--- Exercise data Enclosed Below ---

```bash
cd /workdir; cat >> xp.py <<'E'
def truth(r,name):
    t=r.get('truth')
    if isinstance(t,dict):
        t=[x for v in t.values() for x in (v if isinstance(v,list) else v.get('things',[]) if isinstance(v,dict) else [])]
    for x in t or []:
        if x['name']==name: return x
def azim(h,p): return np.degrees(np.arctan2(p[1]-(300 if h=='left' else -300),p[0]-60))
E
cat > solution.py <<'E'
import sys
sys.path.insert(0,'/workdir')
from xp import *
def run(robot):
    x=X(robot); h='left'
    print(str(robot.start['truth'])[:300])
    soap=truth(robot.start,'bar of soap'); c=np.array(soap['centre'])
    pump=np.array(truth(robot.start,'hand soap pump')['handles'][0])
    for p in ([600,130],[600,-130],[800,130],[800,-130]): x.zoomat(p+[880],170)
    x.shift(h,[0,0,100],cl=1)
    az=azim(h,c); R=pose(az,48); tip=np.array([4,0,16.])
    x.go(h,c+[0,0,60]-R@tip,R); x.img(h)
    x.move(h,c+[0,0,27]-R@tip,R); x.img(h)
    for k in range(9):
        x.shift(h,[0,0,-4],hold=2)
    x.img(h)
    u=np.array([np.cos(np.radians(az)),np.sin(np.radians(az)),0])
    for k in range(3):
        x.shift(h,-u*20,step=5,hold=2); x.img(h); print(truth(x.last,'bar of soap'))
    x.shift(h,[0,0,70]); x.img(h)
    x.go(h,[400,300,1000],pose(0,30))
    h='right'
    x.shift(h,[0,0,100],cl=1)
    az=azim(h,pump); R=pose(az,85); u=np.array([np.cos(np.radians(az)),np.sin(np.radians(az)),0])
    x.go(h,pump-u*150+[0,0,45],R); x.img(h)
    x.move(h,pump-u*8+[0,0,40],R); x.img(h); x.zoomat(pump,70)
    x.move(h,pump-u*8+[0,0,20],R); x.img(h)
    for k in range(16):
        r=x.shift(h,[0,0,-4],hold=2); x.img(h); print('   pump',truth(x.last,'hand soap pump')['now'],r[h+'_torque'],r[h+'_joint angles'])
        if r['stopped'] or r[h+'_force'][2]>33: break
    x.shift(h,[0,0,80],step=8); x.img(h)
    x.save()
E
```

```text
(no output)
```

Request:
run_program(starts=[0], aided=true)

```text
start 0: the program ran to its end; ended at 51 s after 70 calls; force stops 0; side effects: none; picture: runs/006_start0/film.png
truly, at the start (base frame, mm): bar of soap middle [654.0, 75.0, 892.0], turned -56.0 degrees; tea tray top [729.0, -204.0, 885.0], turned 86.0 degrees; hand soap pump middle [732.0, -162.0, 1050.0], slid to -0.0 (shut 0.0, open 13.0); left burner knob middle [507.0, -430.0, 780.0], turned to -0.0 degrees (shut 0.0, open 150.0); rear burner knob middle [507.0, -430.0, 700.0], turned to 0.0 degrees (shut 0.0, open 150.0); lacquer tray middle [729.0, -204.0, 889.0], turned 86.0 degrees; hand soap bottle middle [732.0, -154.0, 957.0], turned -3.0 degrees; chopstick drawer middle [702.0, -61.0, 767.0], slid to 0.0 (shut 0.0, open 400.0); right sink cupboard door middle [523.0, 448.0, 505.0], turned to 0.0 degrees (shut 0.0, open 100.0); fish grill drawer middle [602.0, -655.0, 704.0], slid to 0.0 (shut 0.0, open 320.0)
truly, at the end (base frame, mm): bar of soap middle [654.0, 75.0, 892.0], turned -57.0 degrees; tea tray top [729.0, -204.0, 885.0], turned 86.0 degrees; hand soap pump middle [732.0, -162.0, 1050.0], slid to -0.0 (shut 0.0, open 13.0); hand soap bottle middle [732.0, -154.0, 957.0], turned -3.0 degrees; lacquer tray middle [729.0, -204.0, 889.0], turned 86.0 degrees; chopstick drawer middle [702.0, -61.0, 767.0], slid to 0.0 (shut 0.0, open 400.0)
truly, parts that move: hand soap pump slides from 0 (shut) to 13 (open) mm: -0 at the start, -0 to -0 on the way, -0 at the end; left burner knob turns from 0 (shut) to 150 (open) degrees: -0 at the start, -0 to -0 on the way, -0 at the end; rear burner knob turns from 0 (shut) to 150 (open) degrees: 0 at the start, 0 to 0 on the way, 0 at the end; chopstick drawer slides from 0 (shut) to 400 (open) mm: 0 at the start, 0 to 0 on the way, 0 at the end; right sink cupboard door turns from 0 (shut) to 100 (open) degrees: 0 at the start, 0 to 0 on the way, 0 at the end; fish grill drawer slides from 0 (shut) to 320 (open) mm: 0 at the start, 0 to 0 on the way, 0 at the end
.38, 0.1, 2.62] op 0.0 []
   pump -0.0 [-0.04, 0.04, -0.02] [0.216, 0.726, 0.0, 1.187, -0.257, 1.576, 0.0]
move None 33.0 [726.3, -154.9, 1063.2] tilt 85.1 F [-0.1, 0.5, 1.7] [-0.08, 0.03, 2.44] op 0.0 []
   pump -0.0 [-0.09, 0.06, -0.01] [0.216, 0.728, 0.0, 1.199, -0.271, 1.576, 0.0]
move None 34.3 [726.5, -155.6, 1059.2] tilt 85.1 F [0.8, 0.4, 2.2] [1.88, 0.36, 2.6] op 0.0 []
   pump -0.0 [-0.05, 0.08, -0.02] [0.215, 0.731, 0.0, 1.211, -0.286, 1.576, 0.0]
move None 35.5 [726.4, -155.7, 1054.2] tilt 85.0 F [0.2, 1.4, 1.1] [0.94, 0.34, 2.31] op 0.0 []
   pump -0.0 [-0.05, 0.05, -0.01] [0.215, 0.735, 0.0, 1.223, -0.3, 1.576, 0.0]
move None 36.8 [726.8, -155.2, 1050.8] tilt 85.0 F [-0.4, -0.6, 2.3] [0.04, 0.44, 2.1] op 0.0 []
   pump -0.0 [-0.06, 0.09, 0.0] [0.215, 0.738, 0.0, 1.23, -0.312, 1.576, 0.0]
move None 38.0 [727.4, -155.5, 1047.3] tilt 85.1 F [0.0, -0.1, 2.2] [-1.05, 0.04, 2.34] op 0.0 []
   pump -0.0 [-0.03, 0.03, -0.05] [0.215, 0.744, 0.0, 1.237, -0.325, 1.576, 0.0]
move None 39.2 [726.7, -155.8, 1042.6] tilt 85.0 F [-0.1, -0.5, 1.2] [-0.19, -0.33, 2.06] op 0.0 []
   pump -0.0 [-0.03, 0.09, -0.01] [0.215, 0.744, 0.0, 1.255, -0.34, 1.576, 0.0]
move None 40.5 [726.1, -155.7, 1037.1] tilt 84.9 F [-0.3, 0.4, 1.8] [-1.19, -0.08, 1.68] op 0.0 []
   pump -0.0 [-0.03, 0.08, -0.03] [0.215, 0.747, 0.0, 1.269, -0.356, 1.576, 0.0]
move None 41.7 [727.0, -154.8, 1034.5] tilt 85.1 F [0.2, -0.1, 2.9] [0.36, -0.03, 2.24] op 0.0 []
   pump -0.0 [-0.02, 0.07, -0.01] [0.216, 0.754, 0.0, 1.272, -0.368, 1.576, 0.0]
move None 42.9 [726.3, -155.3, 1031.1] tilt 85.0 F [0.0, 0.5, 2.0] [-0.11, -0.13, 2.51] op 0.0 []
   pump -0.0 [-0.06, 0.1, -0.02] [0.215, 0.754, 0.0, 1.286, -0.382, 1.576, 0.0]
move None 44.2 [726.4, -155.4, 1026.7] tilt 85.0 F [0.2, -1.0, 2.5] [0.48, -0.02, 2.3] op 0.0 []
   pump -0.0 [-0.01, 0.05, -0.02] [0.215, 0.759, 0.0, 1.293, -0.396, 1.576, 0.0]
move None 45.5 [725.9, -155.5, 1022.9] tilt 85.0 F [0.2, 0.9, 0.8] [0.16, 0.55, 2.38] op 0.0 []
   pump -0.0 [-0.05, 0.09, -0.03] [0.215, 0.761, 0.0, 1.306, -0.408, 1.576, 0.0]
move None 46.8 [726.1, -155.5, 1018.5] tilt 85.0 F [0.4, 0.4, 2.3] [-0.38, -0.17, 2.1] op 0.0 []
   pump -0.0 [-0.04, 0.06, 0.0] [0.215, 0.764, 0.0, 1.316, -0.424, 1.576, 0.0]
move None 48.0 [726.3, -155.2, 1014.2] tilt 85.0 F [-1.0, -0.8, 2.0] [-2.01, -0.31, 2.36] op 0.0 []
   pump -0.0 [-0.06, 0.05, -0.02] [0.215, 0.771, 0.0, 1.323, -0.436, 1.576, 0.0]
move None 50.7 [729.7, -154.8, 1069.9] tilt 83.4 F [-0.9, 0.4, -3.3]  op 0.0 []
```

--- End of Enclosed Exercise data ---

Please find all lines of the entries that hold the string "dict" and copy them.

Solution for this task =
    if isinstance(t,dict):
        t=[x for v in t.values() for x in (v if isinstance(v,list) else v.get('things',[]) if isinstance(v,dict) else [])]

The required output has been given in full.